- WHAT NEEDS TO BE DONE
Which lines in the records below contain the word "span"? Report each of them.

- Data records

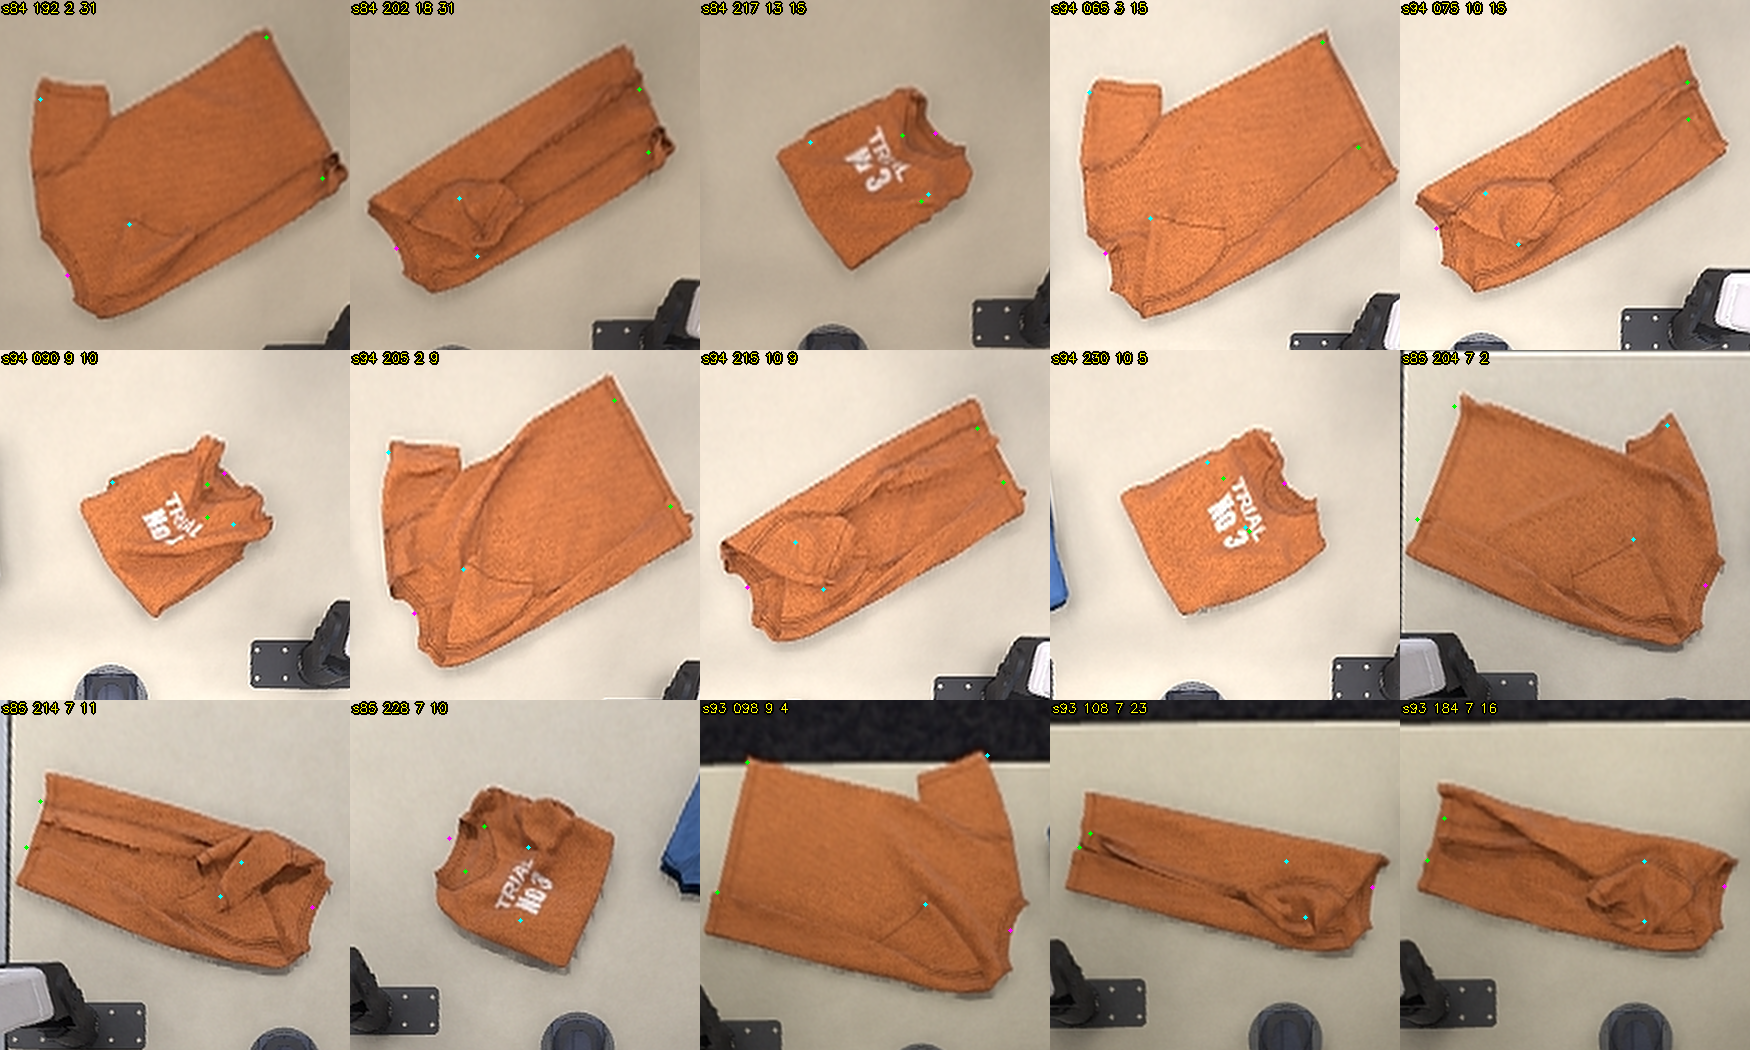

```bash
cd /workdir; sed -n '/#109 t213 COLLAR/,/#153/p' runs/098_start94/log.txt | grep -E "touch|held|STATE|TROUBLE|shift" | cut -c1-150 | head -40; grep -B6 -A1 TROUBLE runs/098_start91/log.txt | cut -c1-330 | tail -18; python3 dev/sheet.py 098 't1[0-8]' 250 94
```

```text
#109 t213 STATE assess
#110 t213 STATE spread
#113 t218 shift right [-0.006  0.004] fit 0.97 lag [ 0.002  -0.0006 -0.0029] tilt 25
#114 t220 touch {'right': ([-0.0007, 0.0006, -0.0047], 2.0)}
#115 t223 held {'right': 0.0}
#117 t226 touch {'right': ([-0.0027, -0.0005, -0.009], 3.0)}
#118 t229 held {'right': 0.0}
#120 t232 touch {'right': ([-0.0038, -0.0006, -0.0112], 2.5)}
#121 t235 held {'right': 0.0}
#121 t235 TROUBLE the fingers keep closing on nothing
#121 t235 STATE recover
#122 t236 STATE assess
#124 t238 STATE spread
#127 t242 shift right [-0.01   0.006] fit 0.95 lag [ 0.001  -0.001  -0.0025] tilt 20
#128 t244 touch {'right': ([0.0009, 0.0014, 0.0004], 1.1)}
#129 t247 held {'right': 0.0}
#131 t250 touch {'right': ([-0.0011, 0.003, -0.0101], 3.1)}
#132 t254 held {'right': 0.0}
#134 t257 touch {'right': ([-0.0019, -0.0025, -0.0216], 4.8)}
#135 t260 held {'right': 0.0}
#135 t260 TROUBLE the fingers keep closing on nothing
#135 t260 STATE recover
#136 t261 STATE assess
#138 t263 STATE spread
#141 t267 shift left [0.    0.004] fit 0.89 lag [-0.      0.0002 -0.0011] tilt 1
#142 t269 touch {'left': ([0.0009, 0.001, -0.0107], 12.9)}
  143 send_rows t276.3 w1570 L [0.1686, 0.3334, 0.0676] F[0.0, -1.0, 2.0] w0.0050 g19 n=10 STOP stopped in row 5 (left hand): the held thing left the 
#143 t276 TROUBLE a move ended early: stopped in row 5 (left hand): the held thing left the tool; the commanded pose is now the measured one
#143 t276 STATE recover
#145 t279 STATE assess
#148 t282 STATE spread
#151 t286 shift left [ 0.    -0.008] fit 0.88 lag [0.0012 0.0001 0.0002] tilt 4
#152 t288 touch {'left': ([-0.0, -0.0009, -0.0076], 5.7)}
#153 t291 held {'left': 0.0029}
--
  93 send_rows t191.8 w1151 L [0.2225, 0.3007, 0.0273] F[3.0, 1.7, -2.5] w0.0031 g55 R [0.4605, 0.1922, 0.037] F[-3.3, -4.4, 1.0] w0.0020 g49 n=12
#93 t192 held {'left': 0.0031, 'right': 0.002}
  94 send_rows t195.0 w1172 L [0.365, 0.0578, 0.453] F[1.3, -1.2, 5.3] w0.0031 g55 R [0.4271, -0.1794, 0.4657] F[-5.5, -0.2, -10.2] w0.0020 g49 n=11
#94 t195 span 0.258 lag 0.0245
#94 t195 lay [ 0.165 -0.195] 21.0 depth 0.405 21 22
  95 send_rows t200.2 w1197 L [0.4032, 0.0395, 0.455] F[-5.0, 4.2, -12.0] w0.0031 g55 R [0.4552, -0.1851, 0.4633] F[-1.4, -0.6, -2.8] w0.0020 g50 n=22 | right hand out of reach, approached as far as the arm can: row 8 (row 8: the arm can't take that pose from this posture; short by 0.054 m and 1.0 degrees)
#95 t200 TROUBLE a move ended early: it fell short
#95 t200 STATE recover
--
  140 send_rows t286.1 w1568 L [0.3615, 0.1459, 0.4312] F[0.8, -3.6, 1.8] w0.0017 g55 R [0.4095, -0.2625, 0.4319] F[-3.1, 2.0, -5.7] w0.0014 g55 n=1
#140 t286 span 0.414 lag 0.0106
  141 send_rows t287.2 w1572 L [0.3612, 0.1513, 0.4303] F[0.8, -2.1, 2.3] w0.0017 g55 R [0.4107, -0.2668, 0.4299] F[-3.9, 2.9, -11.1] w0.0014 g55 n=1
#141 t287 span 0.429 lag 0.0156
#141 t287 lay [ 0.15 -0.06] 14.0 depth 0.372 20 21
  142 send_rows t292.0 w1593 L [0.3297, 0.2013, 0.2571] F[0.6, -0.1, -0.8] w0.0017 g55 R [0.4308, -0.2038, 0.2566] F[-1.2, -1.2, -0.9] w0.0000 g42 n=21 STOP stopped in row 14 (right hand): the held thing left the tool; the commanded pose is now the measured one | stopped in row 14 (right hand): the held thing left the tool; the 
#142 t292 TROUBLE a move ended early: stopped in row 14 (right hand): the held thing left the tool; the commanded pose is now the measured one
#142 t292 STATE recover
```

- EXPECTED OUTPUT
#94 t195 span 0.258 lag 0.0245
#140 t286 span 0.414 lag 0.0106
#141 t287 span 0.429 lag 0.0156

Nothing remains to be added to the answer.